Ever Hear of Helene Adelaide Shelby?

July 19, 2017
90 or so years ago, one invention was designed to coerce confessions. It didn't work.

Article referenced with permission. In no way am I, Officer.com, or SouthComm Law Enforcement Media affiliated with the site.

While clicking mindlessly through channels late one night, my wife and I came across a now-cancelled show called "Oddities" on the Discovery Channel then rerun marathon style on the Science Channel. The show dealt with a pawn-shop like store in Manhattan which (as Google puts it) dealt with "the strange and the bizarre." I could start a list of weird things they featured on the show - just take Google's word for it, ok? Least I can say is that I was always on the look out for law enforcement related items to research and write about. One episode had featured a client looking to sell a human skull ... a real human skull. They had to get the authorities involved to make sure everything was on the up and up. This inspired an article about the dark world of trafficked human remains which hadn't come about.

... yet ...

My mind always kept watch for the odd and bizarre to share. Thanks to the wonderfully odd Atlas Obscura, I was introduced to Helene Adelaide Shelby. After reading about her and her invention it's pretty obvious that no idea should be left un-investigated. If unfamiliar with the site, they also deal with the strange and bizarre and point out the odd places around the world. If you're looking for a fun weird story, try them out. 

Anyway. Let's get back to Shelby, shall we?

In a small, nearly forgotten corner of history, Shelby filed for a patent on August 16, 1927 for what she named, "Apparatus for obtaining criminal confessions and photographically recording them" (US #1749090 A).

In "Would You Confess Your Criminal Misdeeds to This Skeleton?" Atlas Obscura's Cara Giaimo writes, "Her invention, which she describes as a 'new and useful apparatus,' is designed to 'produce a state of mind calculated to cause [a criminal], if guilty, to make a confession thereof,' as well as to record that confession."

Wait, WHAT?

Giaimo describes it further.
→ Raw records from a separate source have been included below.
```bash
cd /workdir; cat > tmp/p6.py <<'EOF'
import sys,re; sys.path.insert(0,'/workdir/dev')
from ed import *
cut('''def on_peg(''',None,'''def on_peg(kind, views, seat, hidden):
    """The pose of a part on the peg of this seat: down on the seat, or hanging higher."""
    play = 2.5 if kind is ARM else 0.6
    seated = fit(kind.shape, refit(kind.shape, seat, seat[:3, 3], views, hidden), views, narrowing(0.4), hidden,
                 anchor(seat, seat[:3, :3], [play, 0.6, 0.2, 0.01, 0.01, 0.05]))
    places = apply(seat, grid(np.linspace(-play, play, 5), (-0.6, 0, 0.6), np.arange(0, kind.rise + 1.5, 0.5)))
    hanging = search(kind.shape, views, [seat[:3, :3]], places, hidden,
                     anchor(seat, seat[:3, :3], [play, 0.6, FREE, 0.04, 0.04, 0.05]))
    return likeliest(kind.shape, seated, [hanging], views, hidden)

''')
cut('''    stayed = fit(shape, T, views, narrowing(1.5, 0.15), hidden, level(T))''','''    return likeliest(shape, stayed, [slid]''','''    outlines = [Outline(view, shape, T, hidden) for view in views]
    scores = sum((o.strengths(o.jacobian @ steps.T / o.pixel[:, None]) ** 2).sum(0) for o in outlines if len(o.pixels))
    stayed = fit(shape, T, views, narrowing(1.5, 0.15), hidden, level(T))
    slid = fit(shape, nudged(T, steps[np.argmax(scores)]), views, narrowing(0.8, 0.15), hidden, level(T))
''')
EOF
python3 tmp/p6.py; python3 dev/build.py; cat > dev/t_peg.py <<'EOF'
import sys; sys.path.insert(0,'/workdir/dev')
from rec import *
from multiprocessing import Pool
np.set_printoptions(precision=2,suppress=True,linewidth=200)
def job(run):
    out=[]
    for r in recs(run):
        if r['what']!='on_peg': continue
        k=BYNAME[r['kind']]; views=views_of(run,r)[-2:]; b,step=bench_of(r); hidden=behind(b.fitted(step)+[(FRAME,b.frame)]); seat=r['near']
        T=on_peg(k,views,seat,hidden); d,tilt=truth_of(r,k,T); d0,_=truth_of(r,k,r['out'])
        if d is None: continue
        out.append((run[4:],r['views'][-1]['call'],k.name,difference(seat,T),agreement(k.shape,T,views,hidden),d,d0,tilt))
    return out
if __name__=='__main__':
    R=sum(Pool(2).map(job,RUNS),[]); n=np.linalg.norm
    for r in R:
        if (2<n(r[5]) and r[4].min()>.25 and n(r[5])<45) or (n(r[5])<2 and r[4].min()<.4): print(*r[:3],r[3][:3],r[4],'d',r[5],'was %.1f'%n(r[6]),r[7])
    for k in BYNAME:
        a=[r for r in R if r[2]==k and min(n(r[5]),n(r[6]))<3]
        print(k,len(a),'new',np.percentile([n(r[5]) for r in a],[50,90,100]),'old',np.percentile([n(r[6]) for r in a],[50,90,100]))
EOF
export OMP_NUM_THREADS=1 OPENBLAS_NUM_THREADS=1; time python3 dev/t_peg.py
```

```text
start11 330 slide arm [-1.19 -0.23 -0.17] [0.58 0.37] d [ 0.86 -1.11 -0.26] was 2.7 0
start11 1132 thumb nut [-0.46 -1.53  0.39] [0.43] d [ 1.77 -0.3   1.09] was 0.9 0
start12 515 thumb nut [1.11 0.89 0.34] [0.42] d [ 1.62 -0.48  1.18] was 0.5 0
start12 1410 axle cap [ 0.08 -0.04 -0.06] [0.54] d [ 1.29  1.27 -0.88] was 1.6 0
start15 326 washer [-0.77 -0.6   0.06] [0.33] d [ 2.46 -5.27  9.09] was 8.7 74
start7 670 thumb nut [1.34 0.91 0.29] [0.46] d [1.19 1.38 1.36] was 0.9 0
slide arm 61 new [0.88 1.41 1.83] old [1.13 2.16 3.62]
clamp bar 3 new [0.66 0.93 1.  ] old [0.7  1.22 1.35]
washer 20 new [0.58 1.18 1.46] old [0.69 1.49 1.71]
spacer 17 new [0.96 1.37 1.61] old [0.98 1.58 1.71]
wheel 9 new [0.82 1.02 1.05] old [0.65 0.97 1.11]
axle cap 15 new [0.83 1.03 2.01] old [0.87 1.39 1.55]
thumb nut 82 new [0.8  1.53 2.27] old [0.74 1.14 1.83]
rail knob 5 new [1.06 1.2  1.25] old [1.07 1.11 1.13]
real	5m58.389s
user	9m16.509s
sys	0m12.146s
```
The concept was to take a skeleton (I'm assuming an artificial one, the patent actually says "a figure in the form of a skeleton"), insert some red lights, and pop in a camera. The criminal, alone and stuck in a dark room with this contraption then has this figure revealed to them. The camera captures the confession in case they want to - oh, I don't know - lie about it later. Think of it like the confessional at church, but instead of a wise person of faith you have a horrifying embodiment of death staring at you. It's lit up of course. There are lights from above and below giving it a spooky quality one usually meant for ghost stories around a campfire. Those red lights are it's eyes. It's far more simplistically complicated than I'm making it seem.

Is that coercion? Leading questions are one thing, but is scaring a confession out of a guy by being really really creepy be considered coercion? Comment below and let me know.

Now, call me odd. Call me weird. Call me peculiar. All that's fair. But this seems extremely forward thinking. Shelby doesn't seem to have gotten any credit for it and nor am I sure that Shelby was even the first to think of the idea, BUT if you remove the skeleton figure and the red lightbulbs staring into the criminal's soul was this the inspiration of a mounted surveillance camera? 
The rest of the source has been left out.